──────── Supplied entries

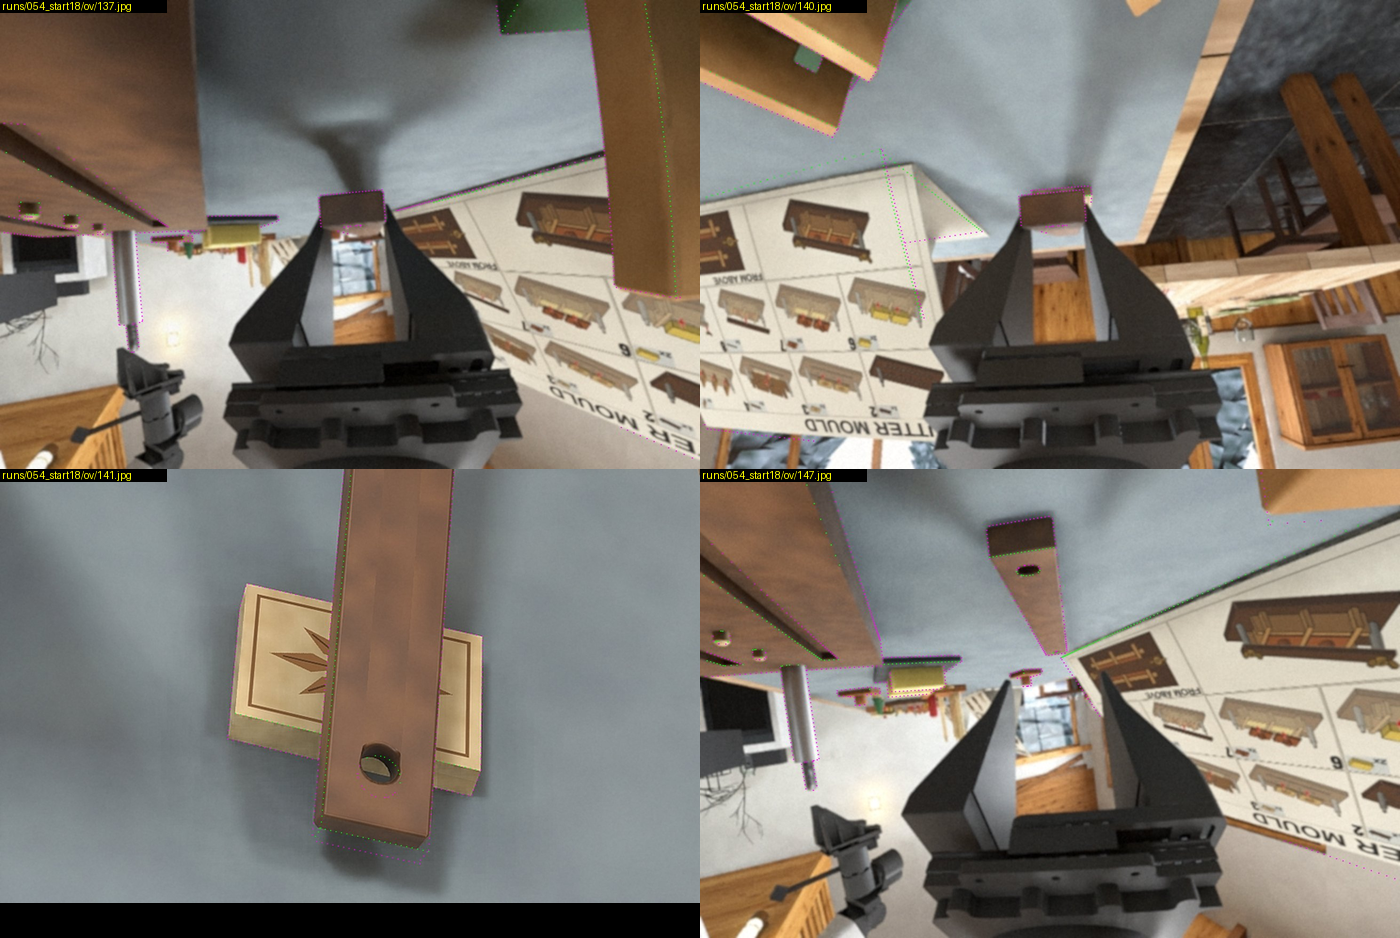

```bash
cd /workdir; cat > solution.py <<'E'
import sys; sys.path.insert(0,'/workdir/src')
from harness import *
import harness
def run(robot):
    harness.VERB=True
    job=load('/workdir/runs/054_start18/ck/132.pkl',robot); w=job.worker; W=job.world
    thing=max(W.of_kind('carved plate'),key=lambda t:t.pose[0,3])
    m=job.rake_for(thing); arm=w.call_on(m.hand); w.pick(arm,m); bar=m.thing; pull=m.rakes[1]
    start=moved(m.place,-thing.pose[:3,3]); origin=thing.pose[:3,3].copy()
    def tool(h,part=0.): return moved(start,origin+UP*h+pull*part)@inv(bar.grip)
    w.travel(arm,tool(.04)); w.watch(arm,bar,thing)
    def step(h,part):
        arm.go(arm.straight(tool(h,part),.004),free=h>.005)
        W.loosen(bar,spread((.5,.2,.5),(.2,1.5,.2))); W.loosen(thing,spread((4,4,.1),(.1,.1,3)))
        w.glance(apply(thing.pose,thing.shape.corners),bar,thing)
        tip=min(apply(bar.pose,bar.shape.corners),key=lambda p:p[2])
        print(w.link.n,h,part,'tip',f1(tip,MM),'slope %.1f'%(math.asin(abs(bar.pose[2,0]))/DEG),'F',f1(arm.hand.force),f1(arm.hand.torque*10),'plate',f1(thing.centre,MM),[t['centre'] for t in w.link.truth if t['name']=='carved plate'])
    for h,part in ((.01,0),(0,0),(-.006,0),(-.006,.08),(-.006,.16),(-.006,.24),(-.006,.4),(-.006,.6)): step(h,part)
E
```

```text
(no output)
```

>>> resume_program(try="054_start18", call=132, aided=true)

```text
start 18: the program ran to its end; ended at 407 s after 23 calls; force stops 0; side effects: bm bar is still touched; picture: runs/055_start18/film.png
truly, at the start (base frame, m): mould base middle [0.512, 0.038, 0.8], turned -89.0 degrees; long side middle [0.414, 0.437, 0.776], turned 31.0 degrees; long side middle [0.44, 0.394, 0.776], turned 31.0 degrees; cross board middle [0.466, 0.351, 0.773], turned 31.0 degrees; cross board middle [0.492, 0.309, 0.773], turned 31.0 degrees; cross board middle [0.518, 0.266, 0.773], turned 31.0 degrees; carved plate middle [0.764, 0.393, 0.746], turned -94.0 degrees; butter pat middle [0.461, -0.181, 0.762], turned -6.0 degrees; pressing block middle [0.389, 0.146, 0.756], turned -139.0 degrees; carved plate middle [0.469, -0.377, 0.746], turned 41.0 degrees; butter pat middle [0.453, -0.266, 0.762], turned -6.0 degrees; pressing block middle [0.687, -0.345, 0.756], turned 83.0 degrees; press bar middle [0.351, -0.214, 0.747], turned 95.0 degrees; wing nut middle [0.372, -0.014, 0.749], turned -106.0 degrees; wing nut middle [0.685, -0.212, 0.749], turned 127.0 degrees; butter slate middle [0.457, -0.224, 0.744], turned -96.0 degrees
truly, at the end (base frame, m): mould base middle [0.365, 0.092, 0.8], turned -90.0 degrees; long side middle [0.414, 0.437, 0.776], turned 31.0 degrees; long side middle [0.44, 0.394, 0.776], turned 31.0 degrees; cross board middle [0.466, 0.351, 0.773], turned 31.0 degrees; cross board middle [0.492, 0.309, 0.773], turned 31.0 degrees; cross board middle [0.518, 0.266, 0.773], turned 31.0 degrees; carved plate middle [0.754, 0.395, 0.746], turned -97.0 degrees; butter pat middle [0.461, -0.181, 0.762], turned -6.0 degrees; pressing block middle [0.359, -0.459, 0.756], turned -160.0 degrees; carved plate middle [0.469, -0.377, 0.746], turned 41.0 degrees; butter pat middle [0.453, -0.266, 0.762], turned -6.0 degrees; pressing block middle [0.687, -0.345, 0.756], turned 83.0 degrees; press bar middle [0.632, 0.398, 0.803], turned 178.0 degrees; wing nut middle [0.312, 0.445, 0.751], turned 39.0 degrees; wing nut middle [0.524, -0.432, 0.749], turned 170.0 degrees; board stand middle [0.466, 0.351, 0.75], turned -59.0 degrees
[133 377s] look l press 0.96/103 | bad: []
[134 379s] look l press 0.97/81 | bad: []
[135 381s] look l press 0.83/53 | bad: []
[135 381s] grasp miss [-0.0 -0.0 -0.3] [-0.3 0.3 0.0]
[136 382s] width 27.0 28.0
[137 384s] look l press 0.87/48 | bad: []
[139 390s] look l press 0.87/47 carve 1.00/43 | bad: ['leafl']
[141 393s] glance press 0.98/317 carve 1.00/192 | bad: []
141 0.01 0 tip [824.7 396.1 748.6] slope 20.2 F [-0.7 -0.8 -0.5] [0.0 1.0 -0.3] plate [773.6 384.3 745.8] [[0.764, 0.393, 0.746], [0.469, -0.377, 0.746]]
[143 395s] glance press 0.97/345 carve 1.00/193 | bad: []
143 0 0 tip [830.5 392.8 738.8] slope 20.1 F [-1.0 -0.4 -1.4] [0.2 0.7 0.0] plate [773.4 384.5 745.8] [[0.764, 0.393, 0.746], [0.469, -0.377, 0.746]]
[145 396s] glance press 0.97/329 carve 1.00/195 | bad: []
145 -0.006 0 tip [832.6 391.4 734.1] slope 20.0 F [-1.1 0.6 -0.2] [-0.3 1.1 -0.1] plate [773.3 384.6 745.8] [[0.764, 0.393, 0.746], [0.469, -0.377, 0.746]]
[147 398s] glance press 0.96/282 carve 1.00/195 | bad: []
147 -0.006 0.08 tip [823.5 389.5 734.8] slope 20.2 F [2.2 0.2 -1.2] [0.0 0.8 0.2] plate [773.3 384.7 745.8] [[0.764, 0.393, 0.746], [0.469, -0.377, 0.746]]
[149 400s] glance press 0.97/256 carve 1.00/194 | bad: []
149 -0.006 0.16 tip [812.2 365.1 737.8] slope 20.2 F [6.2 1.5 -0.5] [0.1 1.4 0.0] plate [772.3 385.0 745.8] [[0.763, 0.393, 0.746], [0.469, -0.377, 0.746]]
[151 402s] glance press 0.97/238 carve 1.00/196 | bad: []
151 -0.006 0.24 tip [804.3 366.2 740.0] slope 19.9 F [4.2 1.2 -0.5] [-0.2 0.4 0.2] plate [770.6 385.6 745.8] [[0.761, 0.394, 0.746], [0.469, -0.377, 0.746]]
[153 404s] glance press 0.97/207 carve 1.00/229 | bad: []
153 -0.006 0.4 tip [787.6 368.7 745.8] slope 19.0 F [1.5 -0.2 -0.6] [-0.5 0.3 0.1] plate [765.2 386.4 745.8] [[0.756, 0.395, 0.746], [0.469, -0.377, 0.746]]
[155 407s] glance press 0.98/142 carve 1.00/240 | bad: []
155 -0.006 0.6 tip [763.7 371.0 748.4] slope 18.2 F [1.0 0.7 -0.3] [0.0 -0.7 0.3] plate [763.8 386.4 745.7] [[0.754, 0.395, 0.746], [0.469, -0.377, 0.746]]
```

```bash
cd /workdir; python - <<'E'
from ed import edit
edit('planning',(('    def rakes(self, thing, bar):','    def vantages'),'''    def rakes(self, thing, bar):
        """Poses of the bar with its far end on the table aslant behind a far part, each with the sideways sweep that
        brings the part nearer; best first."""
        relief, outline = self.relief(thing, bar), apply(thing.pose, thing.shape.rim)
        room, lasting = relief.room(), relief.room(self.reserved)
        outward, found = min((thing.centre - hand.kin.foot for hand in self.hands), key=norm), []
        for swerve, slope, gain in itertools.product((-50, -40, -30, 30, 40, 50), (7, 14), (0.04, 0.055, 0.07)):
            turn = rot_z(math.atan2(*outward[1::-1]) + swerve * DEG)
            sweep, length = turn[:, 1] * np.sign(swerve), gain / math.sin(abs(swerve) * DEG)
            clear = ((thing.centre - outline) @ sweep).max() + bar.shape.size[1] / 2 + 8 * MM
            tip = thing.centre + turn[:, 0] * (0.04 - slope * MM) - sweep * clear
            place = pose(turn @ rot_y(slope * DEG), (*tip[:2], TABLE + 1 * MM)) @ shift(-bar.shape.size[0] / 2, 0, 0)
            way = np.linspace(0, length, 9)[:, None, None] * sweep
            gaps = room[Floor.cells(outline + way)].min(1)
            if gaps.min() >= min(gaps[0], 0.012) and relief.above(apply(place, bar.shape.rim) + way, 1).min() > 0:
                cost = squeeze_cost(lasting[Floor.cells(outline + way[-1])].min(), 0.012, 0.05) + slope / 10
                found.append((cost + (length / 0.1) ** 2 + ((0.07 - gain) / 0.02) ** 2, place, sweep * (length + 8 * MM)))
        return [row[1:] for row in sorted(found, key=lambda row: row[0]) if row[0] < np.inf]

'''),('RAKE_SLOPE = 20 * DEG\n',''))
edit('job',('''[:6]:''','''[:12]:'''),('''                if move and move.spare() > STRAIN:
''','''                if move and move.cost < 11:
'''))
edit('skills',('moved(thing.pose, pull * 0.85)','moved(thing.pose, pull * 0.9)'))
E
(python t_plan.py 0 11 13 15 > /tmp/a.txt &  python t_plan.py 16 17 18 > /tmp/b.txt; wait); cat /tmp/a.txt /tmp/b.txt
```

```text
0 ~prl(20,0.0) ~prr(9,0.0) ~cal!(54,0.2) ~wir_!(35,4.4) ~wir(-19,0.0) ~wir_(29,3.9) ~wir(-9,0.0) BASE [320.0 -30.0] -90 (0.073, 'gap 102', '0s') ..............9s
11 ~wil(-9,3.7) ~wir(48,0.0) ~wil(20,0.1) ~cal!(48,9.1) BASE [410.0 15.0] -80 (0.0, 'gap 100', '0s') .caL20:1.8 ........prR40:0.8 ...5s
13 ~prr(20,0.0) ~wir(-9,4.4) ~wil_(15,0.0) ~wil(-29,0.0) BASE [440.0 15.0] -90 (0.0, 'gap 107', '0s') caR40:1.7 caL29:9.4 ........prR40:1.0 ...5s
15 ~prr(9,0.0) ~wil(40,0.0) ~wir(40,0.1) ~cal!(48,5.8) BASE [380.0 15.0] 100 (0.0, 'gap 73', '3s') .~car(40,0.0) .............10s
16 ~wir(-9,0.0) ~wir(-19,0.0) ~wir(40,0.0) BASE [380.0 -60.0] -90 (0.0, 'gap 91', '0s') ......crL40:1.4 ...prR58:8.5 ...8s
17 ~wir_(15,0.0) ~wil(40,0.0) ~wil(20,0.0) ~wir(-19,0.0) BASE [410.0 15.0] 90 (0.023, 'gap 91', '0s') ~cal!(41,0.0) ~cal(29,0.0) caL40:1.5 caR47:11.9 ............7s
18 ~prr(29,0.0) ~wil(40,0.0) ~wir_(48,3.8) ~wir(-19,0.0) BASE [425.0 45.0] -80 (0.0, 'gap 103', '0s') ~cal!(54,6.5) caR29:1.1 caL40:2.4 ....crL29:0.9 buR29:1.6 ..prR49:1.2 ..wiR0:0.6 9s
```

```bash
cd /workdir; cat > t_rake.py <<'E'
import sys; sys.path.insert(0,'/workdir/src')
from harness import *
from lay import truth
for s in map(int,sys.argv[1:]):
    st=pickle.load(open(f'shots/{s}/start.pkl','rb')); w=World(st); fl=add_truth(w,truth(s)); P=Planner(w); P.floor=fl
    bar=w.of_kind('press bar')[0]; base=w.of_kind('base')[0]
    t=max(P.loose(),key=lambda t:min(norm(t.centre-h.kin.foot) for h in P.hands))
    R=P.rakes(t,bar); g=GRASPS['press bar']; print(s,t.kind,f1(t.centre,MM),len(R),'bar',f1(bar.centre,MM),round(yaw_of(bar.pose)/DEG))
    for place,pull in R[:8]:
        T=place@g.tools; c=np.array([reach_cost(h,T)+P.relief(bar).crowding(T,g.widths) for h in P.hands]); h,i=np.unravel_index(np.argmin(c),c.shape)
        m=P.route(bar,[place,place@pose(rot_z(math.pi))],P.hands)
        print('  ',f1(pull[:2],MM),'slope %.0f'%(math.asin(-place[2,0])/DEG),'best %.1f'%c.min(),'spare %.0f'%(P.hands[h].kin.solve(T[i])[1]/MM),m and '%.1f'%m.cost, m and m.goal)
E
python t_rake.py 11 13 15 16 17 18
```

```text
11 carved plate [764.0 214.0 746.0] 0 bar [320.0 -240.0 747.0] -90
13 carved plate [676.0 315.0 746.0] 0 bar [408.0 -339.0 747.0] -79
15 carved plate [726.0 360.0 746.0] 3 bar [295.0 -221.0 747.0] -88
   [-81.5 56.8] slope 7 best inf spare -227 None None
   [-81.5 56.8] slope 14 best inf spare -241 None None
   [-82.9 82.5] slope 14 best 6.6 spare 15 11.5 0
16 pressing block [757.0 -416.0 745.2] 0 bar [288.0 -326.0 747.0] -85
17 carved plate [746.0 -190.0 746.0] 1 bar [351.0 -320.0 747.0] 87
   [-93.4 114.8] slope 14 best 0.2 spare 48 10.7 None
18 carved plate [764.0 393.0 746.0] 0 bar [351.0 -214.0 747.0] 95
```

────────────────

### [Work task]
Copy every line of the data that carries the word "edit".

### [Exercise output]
from ed import edit
edit('planning',(('    def rakes(self, thing, bar):','    def vantages'),'''    def rakes(self, thing, bar):
edit('job',('''[:6]:''','''[:12]:'''),('''                if move and move.spare() > STRAIN:
edit('skills',('moved(thing.pose, pull * 0.85)','moved(thing.pose, pull * 0.9)'))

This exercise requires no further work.